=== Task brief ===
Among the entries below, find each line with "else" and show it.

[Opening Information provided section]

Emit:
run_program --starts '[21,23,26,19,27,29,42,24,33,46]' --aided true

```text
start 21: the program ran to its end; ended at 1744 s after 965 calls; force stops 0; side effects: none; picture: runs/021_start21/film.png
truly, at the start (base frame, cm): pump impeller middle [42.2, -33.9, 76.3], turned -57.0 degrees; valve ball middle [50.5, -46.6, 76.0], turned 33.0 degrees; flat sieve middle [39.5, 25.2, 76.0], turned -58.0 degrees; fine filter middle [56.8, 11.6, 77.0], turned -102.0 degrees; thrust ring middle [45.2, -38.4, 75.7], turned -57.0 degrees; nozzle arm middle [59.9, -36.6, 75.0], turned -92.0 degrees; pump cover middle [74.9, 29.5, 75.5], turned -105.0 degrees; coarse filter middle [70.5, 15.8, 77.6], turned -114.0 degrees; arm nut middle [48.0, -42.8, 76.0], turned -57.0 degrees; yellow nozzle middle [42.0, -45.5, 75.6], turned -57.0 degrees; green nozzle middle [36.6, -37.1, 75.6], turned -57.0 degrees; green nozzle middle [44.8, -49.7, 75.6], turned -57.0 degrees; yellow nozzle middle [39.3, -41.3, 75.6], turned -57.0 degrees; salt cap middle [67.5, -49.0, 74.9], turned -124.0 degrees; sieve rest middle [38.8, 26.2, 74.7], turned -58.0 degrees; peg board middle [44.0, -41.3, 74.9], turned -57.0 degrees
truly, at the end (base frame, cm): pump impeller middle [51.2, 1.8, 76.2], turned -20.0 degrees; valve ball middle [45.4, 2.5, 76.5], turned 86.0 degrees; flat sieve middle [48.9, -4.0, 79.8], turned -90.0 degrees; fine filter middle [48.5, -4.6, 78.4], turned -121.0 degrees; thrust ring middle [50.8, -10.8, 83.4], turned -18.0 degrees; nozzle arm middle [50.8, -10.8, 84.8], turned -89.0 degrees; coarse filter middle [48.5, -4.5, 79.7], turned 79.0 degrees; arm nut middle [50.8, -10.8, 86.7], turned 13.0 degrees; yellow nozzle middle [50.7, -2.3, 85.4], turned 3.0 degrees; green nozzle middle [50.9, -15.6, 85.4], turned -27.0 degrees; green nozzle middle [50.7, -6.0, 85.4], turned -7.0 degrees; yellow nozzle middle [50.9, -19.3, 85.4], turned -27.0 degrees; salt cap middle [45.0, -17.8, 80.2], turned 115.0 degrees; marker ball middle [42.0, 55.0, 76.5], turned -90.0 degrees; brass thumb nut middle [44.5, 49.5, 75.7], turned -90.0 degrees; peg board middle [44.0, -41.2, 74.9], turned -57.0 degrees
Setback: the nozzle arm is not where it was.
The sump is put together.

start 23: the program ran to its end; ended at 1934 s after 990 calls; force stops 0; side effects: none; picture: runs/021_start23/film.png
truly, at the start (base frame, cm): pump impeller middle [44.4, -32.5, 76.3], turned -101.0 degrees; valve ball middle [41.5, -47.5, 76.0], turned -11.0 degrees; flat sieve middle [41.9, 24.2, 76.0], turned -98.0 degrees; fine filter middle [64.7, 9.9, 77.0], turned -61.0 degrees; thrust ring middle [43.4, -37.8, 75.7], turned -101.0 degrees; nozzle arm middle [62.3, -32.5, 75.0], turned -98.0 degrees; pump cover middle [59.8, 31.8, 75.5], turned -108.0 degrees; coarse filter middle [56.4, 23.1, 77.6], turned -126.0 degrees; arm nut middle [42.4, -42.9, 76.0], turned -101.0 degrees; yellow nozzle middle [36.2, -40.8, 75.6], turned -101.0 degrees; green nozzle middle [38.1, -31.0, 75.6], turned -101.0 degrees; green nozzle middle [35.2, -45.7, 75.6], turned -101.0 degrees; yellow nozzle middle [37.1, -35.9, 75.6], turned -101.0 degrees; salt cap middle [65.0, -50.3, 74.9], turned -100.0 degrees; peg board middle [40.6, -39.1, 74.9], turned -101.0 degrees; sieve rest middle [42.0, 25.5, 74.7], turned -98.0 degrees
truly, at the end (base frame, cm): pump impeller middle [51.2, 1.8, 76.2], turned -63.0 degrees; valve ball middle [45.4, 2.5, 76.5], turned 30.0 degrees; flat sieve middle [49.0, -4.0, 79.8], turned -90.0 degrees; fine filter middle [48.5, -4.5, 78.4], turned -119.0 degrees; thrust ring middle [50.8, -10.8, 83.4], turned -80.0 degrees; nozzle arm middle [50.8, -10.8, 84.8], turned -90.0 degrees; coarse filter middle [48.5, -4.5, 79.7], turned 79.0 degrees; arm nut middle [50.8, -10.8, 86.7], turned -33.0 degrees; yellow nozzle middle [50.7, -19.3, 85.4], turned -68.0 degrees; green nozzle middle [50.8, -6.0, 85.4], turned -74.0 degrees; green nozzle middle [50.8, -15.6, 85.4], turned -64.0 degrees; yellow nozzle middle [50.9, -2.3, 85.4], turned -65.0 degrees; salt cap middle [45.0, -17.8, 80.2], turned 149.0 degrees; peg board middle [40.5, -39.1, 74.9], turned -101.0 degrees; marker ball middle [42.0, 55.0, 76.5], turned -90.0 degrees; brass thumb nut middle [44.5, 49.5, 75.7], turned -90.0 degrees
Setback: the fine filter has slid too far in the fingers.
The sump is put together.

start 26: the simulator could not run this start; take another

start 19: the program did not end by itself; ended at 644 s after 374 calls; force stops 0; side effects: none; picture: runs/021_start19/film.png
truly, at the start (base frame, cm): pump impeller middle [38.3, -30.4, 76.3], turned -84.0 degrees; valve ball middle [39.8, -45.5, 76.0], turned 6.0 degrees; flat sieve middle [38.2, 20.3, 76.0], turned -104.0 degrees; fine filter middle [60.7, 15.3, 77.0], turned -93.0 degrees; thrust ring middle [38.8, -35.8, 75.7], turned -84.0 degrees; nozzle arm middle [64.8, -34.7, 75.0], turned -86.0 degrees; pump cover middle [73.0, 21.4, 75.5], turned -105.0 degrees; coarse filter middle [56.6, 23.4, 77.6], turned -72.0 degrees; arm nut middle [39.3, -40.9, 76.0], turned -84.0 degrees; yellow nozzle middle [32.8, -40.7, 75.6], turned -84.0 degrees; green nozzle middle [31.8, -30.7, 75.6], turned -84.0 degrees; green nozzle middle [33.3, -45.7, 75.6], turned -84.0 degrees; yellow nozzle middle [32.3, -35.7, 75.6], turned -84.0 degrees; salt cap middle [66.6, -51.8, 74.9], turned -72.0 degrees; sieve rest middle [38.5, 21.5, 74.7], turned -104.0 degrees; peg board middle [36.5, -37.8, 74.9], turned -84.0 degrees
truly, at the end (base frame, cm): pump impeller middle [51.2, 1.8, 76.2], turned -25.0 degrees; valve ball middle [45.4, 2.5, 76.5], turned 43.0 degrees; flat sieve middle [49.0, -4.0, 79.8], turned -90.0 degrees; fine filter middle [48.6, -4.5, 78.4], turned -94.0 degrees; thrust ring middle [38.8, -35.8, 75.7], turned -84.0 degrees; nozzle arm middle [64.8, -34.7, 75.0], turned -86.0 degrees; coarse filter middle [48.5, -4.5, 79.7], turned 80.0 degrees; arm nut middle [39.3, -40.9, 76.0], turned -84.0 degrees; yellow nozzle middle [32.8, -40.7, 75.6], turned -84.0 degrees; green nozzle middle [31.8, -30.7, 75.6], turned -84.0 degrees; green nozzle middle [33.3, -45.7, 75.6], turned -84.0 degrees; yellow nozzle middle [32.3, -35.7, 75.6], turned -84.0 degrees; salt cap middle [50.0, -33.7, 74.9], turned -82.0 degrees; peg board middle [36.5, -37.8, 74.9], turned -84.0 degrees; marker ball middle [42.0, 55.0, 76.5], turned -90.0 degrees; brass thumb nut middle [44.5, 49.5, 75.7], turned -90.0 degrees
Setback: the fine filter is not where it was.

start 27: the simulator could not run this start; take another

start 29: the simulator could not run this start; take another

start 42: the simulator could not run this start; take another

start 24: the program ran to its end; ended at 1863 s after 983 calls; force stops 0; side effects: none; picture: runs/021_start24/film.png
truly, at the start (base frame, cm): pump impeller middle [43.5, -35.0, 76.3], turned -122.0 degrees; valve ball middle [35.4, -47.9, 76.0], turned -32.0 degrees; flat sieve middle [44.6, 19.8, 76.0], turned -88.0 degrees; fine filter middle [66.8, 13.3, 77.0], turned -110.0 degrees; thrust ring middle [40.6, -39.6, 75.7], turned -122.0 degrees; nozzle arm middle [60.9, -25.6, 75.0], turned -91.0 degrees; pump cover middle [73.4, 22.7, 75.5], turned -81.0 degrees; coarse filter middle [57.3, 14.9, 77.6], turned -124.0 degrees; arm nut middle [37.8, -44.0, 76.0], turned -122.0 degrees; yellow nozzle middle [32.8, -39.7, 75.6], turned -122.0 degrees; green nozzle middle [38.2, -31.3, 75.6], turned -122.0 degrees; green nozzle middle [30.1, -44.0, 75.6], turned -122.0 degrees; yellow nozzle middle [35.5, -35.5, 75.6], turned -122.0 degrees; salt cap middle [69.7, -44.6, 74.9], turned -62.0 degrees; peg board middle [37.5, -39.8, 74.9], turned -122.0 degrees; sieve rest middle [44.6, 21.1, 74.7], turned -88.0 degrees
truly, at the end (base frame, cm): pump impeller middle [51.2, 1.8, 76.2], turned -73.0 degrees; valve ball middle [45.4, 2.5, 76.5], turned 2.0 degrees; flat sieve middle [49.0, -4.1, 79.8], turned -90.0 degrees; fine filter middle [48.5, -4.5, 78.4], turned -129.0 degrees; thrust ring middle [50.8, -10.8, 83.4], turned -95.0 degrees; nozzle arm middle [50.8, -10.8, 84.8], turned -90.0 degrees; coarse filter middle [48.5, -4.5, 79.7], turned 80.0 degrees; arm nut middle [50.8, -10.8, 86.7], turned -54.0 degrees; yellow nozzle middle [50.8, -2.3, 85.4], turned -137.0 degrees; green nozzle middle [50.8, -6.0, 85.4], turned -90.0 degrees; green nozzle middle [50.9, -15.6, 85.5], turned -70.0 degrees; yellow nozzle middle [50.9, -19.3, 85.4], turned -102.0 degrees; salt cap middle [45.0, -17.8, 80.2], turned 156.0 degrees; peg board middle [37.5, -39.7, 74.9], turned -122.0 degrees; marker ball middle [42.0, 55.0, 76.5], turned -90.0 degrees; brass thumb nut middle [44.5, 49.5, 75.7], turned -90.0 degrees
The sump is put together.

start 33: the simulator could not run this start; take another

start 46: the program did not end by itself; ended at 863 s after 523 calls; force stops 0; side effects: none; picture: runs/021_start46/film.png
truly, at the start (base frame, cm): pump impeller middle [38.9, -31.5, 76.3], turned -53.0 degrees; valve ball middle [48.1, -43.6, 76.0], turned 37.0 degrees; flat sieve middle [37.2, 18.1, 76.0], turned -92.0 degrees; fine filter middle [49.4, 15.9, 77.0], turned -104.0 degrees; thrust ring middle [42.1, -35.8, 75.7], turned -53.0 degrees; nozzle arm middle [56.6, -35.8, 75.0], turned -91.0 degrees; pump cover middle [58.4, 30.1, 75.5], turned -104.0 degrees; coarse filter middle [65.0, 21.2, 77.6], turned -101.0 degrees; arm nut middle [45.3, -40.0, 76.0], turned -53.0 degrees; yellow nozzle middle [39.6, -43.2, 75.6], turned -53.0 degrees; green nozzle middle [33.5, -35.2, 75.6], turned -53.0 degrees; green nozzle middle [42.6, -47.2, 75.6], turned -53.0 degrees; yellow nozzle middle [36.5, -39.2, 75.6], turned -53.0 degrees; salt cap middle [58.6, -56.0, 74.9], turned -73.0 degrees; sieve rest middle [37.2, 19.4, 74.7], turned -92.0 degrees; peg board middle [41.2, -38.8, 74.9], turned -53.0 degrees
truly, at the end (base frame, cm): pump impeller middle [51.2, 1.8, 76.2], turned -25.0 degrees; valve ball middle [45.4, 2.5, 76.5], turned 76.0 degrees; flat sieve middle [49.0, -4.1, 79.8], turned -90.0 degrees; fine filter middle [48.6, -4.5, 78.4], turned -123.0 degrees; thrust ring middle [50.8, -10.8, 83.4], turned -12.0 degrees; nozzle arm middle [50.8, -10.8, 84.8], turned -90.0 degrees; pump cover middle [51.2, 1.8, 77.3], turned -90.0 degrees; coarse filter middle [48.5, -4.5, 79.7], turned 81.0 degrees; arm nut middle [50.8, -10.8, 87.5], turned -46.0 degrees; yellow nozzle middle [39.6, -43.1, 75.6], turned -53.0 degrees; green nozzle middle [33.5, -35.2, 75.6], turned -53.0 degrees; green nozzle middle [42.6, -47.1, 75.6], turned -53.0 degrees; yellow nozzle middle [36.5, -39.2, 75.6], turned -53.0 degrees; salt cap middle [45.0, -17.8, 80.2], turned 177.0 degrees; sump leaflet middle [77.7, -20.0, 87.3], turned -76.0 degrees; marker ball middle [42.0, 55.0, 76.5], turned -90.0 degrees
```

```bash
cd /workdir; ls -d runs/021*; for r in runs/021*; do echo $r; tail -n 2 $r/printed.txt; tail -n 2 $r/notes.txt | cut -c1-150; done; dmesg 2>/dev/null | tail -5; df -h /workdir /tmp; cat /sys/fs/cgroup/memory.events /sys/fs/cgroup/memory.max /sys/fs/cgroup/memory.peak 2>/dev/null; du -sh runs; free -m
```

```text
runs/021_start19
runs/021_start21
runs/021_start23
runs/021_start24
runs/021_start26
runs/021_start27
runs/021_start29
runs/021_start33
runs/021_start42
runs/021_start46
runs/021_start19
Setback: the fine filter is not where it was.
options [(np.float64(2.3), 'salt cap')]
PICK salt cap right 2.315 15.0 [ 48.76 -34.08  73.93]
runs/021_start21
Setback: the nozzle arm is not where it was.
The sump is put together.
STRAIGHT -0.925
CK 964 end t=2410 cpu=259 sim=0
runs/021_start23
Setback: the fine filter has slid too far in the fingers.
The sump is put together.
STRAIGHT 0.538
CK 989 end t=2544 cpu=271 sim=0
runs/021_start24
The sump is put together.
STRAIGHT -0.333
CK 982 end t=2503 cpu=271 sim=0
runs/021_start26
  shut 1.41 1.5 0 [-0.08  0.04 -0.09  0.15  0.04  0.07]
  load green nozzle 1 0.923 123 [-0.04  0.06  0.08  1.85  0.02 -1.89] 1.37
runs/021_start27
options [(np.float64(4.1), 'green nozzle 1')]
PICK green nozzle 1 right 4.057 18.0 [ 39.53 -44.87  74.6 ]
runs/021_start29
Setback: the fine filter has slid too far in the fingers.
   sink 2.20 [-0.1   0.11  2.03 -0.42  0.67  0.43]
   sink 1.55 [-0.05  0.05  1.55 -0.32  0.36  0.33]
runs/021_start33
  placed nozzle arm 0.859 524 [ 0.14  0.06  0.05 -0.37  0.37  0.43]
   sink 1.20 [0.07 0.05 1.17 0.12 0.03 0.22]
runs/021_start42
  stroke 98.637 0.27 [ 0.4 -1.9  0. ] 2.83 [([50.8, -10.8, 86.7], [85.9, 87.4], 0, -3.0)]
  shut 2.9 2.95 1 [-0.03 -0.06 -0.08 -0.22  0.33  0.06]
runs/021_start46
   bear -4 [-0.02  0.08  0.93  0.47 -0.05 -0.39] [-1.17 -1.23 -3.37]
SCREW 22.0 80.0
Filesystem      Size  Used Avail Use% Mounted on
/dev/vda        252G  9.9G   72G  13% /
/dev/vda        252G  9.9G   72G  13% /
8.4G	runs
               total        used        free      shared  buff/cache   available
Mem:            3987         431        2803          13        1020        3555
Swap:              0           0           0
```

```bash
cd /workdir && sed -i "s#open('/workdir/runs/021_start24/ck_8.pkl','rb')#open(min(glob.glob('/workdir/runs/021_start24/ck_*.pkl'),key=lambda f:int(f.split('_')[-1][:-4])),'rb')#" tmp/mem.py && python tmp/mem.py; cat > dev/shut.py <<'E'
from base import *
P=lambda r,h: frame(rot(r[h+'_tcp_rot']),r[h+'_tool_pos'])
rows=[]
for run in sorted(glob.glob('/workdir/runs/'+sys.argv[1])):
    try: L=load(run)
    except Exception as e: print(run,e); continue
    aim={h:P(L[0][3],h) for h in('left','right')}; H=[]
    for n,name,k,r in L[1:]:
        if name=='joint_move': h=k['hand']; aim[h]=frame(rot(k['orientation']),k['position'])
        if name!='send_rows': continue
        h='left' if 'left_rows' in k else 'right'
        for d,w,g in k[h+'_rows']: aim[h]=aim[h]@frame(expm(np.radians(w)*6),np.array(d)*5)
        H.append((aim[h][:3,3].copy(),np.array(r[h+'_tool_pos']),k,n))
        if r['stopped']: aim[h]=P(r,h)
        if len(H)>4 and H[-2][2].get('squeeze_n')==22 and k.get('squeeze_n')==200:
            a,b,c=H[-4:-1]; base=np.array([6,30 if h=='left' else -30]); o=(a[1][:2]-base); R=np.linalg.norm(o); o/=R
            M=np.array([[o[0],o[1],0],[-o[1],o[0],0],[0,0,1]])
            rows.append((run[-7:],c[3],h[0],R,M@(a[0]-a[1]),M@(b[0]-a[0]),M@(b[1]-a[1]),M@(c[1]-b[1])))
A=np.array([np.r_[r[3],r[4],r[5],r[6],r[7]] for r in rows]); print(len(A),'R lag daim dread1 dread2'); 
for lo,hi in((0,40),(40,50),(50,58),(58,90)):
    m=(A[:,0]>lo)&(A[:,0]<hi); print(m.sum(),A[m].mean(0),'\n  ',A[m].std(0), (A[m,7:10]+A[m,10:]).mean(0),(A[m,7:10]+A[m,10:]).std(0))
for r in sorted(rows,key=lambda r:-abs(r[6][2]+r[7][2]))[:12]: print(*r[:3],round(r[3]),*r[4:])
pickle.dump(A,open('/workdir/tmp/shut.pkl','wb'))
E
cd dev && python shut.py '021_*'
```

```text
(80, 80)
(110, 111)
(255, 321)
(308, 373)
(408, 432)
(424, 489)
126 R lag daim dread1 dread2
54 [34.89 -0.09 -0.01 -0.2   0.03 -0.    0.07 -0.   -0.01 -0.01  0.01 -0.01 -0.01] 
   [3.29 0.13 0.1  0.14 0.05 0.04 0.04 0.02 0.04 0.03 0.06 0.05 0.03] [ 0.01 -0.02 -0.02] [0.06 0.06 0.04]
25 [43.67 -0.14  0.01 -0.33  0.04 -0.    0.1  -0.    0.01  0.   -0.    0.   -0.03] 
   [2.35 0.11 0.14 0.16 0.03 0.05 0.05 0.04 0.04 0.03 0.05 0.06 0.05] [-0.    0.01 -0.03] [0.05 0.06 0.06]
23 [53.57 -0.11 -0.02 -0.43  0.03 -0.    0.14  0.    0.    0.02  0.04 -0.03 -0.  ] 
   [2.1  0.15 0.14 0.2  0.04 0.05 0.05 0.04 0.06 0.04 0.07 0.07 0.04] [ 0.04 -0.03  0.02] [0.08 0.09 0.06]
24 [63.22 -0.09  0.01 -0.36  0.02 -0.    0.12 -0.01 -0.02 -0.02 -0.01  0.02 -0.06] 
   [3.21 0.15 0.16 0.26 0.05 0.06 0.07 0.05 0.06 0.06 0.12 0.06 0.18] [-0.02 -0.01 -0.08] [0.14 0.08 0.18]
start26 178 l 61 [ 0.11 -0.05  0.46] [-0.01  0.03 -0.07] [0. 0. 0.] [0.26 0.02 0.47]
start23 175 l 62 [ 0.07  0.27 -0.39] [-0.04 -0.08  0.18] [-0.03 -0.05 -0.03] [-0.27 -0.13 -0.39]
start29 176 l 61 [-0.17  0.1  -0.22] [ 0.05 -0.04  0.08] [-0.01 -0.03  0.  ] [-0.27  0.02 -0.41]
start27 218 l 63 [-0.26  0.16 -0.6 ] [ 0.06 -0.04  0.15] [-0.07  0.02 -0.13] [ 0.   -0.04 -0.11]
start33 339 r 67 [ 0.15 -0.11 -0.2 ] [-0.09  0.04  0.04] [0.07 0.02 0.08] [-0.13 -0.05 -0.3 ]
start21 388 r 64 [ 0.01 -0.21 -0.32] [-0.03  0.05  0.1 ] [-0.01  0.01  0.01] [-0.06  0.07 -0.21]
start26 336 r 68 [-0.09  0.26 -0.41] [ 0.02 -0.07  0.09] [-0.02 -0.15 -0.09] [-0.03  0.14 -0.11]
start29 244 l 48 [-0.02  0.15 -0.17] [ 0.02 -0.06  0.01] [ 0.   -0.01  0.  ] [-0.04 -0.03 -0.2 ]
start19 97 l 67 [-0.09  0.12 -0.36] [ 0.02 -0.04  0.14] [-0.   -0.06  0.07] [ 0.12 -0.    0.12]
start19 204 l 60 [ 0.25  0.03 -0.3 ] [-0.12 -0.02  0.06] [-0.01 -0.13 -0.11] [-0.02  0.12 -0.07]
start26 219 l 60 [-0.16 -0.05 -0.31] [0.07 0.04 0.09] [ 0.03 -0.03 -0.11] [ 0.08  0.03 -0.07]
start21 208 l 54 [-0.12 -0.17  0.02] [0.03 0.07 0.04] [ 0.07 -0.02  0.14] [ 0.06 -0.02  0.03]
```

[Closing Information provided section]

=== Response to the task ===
        h='left' if 'left_rows' in k else 'right'
            a,b,c=H[-4:-1]; base=np.array([6,30 if h=='left' else -30]); o=(a[1][:2]-base); R=np.linalg.norm(o); o/=R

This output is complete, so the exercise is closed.